Salmonella. Ecdc: 437 casi segnalati in tre anni in 17 paesi europei, pomodorini siciliani probabile fonte  

Salmonella. Ecdc: 437 casi segnalati in tre anni in 17 paesi europei, pomodorini siciliani probabile fonte  

Salmonella. Ecdc: 437 casi segnalati in tre anni in 17 paesi europei, pomodorini siciliani probabile fonte  
Italia, Germania e Austria sono i paesi più colpiti nell'UE, ma sono stati segnalati casi anche da Regno Unito, Canada e Stati Uniti. Le indagini condotte nell’arco dei tre anni (2023-2025) hanno costantemente identificato i pomodori come probabile fonte di infezione. Il primo focolaio di questo ceppo di Salmonella (Strathcona) è stato segnalato in Danimarca nel 2011, anch'esso collegato agli stessi pomodori siciliani. DOCUMENTO ECDC

È in corso un’epidemia transfrontaliera prolungata di Salmonella Strathcona nell’Europea/Spazio Economico Europeo. A dirlo è l’Ecdc, spiegando che dal 2023 al 30 settembre 2025 sono stati identificati 437 casi confermati di Salmonella Strathcona ST2559 in 17 Paesi UE/SEE (205 casi aggiuntivi dalla prima valutazione rapida dell’epidemia pubblicata il 12 novembre 2024). I pomodori siciliani sono stati identificati quale possibile, principale veicolo di infezione, come già accaduto nel 2011 nella precedente epidemia di salmonella (stesso ceppo) verificata in Danimarca. L’autorità per la sicurezza alimentare italiana ha condotto indagini approfondite e rilevato la presenza di S. Strathcona in un campione di acqua di irrigazione raccolto presso un produttore di pomodori in Sicilia.

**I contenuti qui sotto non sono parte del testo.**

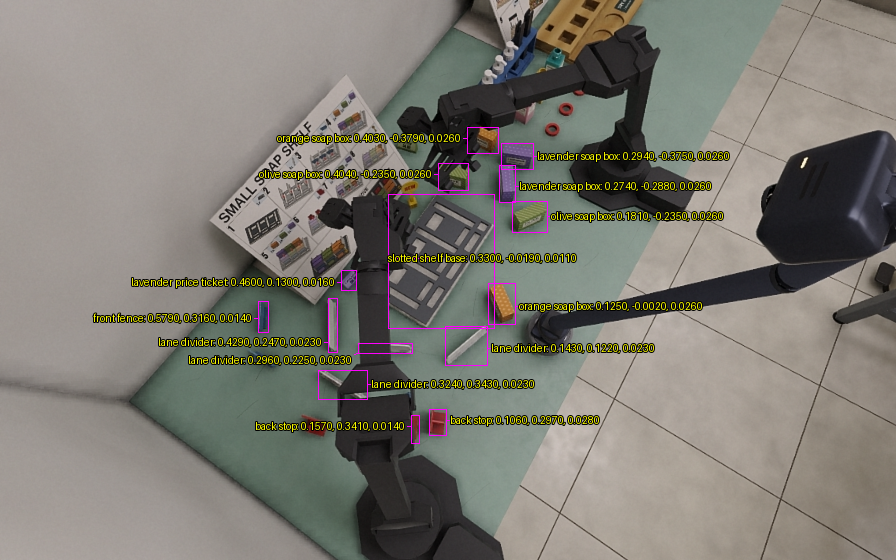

In particolare, negli ultimi tre anni, i casi sono stati segnalati in Austria (76), Croazia (3), Repubblica Ceca (11), Danimarca (12), Estonia (2), Finlandia (5), Francia (43), Germania (113), Irlanda (6), Italia (123), Lussemburgo (5), Paesi Bassi (5), Norvegia (4), Slovacchia (6), Slovenia (10), Spagna (3) e Svezia (10). Sono stati segnalati casi anche nel Regno Unito (73), Canada (10) e Stati Uniti (24). Il Paese più visitato tra i casi correlati ai viaggi è stata l’Italia.

La trasmissione in corso da diversi anni indica fonti di contaminazione persistenti. L’Ecdc spiega, dunque, che per prevenire il verificarsi di nuovi casi sarà necessario condurre ulteriori indagini, anche allo scopo di accertare se i pomodori siciliani siano il veicolo di infezione per le nuove segnalazioni e per indirizzare efficaci misure di controllo durante il periodo (pre)raccolta, comprese le fonti di acqua di irrigazione.

Intanto l’Ecdc consiglia ai consumatori di seguire corrette pratiche igieniche durante la manipolazione degli alimenti, come lavarsi le mani, sciacquare accuratamente i prodotti freschi ed evitare la contaminazione incrociata tenendo separati gli alimenti crudi da quelli cotti.